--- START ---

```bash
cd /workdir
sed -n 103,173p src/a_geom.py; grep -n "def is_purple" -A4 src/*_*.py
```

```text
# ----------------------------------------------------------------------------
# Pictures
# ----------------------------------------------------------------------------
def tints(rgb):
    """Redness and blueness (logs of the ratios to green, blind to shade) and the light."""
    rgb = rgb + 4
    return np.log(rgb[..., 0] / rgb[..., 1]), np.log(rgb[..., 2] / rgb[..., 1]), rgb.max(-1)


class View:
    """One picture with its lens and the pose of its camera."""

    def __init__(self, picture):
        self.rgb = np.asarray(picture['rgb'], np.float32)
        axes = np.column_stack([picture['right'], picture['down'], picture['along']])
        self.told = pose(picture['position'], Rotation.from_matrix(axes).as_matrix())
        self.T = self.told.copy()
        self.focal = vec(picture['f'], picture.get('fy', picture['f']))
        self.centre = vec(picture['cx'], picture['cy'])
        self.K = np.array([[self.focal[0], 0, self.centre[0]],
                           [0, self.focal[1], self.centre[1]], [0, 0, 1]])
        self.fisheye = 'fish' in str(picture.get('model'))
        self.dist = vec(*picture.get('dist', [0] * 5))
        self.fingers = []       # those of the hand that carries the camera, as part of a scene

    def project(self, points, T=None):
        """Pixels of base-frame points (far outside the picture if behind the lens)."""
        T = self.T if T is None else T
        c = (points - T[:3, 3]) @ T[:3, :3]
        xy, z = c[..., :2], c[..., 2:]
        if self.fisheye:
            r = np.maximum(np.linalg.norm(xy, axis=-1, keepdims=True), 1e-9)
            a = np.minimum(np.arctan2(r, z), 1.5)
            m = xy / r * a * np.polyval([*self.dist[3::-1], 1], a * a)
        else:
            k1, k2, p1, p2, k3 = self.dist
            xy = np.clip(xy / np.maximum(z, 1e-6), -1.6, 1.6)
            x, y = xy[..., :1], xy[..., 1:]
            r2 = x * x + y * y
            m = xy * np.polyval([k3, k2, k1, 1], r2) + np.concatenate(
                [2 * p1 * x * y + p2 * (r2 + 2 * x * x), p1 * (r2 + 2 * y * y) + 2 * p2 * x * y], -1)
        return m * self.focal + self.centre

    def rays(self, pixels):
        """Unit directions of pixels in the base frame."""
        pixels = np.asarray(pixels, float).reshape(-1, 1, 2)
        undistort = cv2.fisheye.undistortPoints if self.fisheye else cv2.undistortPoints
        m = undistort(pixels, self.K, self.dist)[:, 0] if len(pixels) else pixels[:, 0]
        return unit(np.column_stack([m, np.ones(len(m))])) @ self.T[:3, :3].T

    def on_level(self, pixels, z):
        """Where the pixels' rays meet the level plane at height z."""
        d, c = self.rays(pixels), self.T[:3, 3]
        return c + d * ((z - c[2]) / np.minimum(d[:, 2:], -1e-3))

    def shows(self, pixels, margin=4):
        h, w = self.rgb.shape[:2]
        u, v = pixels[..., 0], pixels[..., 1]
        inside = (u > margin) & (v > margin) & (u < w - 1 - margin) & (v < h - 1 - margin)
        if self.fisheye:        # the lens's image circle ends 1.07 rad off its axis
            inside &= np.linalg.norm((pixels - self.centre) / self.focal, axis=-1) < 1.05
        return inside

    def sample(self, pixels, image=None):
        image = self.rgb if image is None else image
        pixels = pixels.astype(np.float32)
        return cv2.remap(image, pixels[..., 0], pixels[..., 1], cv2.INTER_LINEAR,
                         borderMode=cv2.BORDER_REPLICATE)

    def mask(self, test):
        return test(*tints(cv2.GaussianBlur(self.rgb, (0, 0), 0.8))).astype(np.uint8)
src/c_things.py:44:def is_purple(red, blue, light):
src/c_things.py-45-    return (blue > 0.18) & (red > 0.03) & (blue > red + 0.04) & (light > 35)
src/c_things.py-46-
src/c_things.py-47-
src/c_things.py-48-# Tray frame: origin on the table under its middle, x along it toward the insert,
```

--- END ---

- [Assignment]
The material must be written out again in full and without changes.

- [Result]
```bash
cd /workdir
sed -n 103,173p src/a_geom.py; grep -n "def is_purple" -A4 src/*_*.py
```

```text
# ----------------------------------------------------------------------------
# Pictures
# ----------------------------------------------------------------------------
def tints(rgb):
    """Redness and blueness (logs of the ratios to green, blind to shade) and the light."""
    rgb = rgb + 4
    return np.log(rgb[..., 0] / rgb[..., 1]), np.log(rgb[..., 2] / rgb[..., 1]), rgb.max(-1)


class View:
    """One picture with its lens and the pose of its camera."""

    def __init__(self, picture):
        self.rgb = np.asarray(picture['rgb'], np.float32)
        axes = np.column_stack([picture['right'], picture['down'], picture['along']])
        self.told = pose(picture['position'], Rotation.from_matrix(axes).as_matrix())
        self.T = self.told.copy()
        self.focal = vec(picture['f'], picture.get('fy', picture['f']))
        self.centre = vec(picture['cx'], picture['cy'])
        self.K = np.array([[self.focal[0], 0, self.centre[0]],
                           [0, self.focal[1], self.centre[1]], [0, 0, 1]])
        self.fisheye = 'fish' in str(picture.get('model'))
        self.dist = vec(*picture.get('dist', [0] * 5))
        self.fingers = []       # those of the hand that carries the camera, as part of a scene

    def project(self, points, T=None):
        """Pixels of base-frame points (far outside the picture if behind the lens)."""
        T = self.T if T is None else T
        c = (points - T[:3, 3]) @ T[:3, :3]
        xy, z = c[..., :2], c[..., 2:]
        if self.fisheye:
            r = np.maximum(np.linalg.norm(xy, axis=-1, keepdims=True), 1e-9)
            a = np.minimum(np.arctan2(r, z), 1.5)
            m = xy / r * a * np.polyval([*self.dist[3::-1], 1], a * a)
        else:
            k1, k2, p1, p2, k3 = self.dist
            xy = np.clip(xy / np.maximum(z, 1e-6), -1.6, 1.6)
            x, y = xy[..., :1], xy[..., 1:]
            r2 = x * x + y * y
            m = xy * np.polyval([k3, k2, k1, 1], r2) + np.concatenate(
                [2 * p1 * x * y + p2 * (r2 + 2 * x * x), p1 * (r2 + 2 * y * y) + 2 * p2 * x * y], -1)
        return m * self.focal + self.centre

    def rays(self, pixels):
        """Unit directions of pixels in the base frame."""
        pixels = np.asarray(pixels, float).reshape(-1, 1, 2)
        undistort = cv2.fisheye.undistortPoints if self.fisheye else cv2.undistortPoints
        m = undistort(pixels, self.K, self.dist)[:, 0] if len(pixels) else pixels[:, 0]
        return unit(np.column_stack([m, np.ones(len(m))])) @ self.T[:3, :3].T

    def on_level(self, pixels, z):
        """Where the pixels' rays meet the level plane at height z."""
        d, c = self.rays(pixels), self.T[:3, 3]
        return c + d * ((z - c[2]) / np.minimum(d[:, 2:], -1e-3))

    def shows(self, pixels, margin=4):
        h, w = self.rgb.shape[:2]
        u, v = pixels[..., 0], pixels[..., 1]
        inside = (u > margin) & (v > margin) & (u < w - 1 - margin) & (v < h - 1 - margin)
        if self.fisheye:        # the lens's image circle ends 1.07 rad off its axis
            inside &= np.linalg.norm((pixels - self.centre) / self.focal, axis=-1) < 1.05
        return inside

    def sample(self, pixels, image=None):
        image = self.rgb if image is None else image
        pixels = pixels.astype(np.float32)
        return cv2.remap(image, pixels[..., 0], pixels[..., 1], cv2.INTER_LINEAR,
                         borderMode=cv2.BORDER_REPLICATE)

    def mask(self, test):
        return test(*tints(cv2.GaussianBlur(self.rgb, (0, 0), 0.8))).astype(np.uint8)
src/c_things.py:44:def is_purple(red, blue, light):
src/c_things.py-45-    return (blue > 0.18) & (red > 0.03) & (blue > red + 0.04) & (light > 35)
src/c_things.py-46-
src/c_things.py-47-
src/c_things.py-48-# Tray frame: origin on the table under its middle, x along it toward the insert,
```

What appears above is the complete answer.